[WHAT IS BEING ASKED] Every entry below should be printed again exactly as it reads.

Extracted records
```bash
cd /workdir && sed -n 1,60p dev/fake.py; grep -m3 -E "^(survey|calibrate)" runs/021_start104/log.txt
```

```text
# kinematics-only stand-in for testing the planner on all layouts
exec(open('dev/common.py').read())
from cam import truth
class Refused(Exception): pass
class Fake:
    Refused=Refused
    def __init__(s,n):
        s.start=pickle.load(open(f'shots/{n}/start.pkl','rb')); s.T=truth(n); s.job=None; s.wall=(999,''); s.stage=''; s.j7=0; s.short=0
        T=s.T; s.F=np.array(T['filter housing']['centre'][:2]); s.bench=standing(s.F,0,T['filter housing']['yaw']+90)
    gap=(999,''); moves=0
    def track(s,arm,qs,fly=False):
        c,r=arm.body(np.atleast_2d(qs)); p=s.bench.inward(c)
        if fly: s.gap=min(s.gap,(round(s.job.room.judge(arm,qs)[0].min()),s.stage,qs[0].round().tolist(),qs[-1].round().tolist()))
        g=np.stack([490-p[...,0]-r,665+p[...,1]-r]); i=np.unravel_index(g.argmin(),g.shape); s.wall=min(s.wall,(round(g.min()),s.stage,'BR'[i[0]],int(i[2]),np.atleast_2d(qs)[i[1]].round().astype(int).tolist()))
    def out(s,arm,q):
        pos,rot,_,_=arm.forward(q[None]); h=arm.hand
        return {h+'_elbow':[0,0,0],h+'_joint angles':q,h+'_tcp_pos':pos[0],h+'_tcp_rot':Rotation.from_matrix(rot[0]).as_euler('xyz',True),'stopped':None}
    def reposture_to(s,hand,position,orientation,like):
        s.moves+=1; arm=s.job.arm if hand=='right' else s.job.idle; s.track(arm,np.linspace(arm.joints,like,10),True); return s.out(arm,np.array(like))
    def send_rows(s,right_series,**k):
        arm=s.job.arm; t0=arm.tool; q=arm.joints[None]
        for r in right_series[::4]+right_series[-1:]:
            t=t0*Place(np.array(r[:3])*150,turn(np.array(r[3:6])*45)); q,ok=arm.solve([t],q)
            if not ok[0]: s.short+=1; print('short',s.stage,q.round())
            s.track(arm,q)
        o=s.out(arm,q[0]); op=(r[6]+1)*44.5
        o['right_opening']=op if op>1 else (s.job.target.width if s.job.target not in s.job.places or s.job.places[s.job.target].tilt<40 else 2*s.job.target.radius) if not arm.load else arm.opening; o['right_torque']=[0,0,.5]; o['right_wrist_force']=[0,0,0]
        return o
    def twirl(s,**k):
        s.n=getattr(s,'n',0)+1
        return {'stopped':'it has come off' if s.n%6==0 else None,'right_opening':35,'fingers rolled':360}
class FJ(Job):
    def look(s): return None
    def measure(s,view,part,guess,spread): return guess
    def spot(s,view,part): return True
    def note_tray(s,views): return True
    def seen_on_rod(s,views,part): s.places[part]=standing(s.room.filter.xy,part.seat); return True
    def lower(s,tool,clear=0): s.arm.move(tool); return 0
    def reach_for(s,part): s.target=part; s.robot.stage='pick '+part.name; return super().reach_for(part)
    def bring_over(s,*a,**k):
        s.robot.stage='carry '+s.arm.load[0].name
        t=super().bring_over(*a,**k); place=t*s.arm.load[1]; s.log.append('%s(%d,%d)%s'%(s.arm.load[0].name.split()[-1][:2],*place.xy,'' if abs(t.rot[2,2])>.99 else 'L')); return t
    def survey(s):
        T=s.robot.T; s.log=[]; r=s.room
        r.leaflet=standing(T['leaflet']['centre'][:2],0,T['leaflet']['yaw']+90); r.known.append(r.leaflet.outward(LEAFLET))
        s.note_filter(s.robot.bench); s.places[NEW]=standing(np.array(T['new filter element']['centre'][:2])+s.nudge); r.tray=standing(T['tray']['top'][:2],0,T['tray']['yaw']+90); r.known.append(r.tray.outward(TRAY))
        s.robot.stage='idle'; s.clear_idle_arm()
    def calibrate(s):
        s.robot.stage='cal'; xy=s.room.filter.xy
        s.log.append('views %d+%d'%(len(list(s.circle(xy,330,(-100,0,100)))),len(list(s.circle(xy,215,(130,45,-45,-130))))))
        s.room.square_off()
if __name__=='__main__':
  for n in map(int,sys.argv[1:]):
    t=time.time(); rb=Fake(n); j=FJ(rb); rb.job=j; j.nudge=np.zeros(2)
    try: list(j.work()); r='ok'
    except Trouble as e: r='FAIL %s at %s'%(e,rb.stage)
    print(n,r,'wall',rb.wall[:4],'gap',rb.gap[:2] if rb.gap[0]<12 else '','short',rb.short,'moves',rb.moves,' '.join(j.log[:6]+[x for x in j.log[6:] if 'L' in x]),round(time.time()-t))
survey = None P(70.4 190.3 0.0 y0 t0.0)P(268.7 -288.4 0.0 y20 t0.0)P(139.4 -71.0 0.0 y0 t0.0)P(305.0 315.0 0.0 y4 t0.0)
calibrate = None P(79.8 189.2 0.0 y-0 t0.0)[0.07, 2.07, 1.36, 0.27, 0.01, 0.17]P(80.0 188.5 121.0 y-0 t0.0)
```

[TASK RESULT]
```bash
cd /workdir && sed -n 1,60p dev/fake.py; grep -m3 -E "^(survey|calibrate)" runs/021_start104/log.txt
```

```text
# kinematics-only stand-in for testing the planner on all layouts
exec(open('dev/common.py').read())
from cam import truth
class Refused(Exception): pass
class Fake:
    Refused=Refused
    def __init__(s,n):
        s.start=pickle.load(open(f'shots/{n}/start.pkl','rb')); s.T=truth(n); s.job=None; s.wall=(999,''); s.stage=''; s.j7=0; s.short=0
        T=s.T; s.F=np.array(T['filter housing']['centre'][:2]); s.bench=standing(s.F,0,T['filter housing']['yaw']+90)
    gap=(999,''); moves=0
    def track(s,arm,qs,fly=False):
        c,r=arm.body(np.atleast_2d(qs)); p=s.bench.inward(c)
        if fly: s.gap=min(s.gap,(round(s.job.room.judge(arm,qs)[0].min()),s.stage,qs[0].round().tolist(),qs[-1].round().tolist()))
        g=np.stack([490-p[...,0]-r,665+p[...,1]-r]); i=np.unravel_index(g.argmin(),g.shape); s.wall=min(s.wall,(round(g.min()),s.stage,'BR'[i[0]],int(i[2]),np.atleast_2d(qs)[i[1]].round().astype(int).tolist()))
    def out(s,arm,q):
        pos,rot,_,_=arm.forward(q[None]); h=arm.hand
        return {h+'_elbow':[0,0,0],h+'_joint angles':q,h+'_tcp_pos':pos[0],h+'_tcp_rot':Rotation.from_matrix(rot[0]).as_euler('xyz',True),'stopped':None}
    def reposture_to(s,hand,position,orientation,like):
        s.moves+=1; arm=s.job.arm if hand=='right' else s.job.idle; s.track(arm,np.linspace(arm.joints,like,10),True); return s.out(arm,np.array(like))
    def send_rows(s,right_series,**k):
        arm=s.job.arm; t0=arm.tool; q=arm.joints[None]
        for r in right_series[::4]+right_series[-1:]:
            t=t0*Place(np.array(r[:3])*150,turn(np.array(r[3:6])*45)); q,ok=arm.solve([t],q)
            if not ok[0]: s.short+=1; print('short',s.stage,q.round())
            s.track(arm,q)
        o=s.out(arm,q[0]); op=(r[6]+1)*44.5
        o['right_opening']=op if op>1 else (s.job.target.width if s.job.target not in s.job.places or s.job.places[s.job.target].tilt<40 else 2*s.job.target.radius) if not arm.load else arm.opening; o['right_torque']=[0,0,.5]; o['right_wrist_force']=[0,0,0]
        return o
    def twirl(s,**k):
        s.n=getattr(s,'n',0)+1
        return {'stopped':'it has come off' if s.n%6==0 else None,'right_opening':35,'fingers rolled':360}
class FJ(Job):
    def look(s): return None
    def measure(s,view,part,guess,spread): return guess
    def spot(s,view,part): return True
    def note_tray(s,views): return True
    def seen_on_rod(s,views,part): s.places[part]=standing(s.room.filter.xy,part.seat); return True
    def lower(s,tool,clear=0): s.arm.move(tool); return 0
    def reach_for(s,part): s.target=part; s.robot.stage='pick '+part.name; return super().reach_for(part)
    def bring_over(s,*a,**k):
        s.robot.stage='carry '+s.arm.load[0].name
        t=super().bring_over(*a,**k); place=t*s.arm.load[1]; s.log.append('%s(%d,%d)%s'%(s.arm.load[0].name.split()[-1][:2],*place.xy,'' if abs(t.rot[2,2])>.99 else 'L')); return t
    def survey(s):
        T=s.robot.T; s.log=[]; r=s.room
        r.leaflet=standing(T['leaflet']['centre'][:2],0,T['leaflet']['yaw']+90); r.known.append(r.leaflet.outward(LEAFLET))
        s.note_filter(s.robot.bench); s.places[NEW]=standing(np.array(T['new filter element']['centre'][:2])+s.nudge); r.tray=standing(T['tray']['top'][:2],0,T['tray']['yaw']+90); r.known.append(r.tray.outward(TRAY))
        s.robot.stage='idle'; s.clear_idle_arm()
    def calibrate(s):
        s.robot.stage='cal'; xy=s.room.filter.xy
        s.log.append('views %d+%d'%(len(list(s.circle(xy,330,(-100,0,100)))),len(list(s.circle(xy,215,(130,45,-45,-130))))))
        s.room.square_off()
if __name__=='__main__':
  for n in map(int,sys.argv[1:]):
    t=time.time(); rb=Fake(n); j=FJ(rb); rb.job=j; j.nudge=np.zeros(2)
    try: list(j.work()); r='ok'
    except Trouble as e: r='FAIL %s at %s'%(e,rb.stage)
    print(n,r,'wall',rb.wall[:4],'gap',rb.gap[:2] if rb.gap[0]<12 else '','short',rb.short,'moves',rb.moves,' '.join(j.log[:6]+[x for x in j.log[6:] if 'L' in x]),round(time.time()-t))
survey = None P(70.4 190.3 0.0 y0 t0.0)P(268.7 -288.4 0.0 y20 t0.0)P(139.4 -71.0 0.0 y0 t0.0)P(305.0 315.0 0.0 y4 t0.0)
calibrate = None P(79.8 189.2 0.0 y-0 t0.0)[0.07, 2.07, 1.36, 0.27, 0.01, 0.17]P(80.0 188.5 121.0 y-0 t0.0)
```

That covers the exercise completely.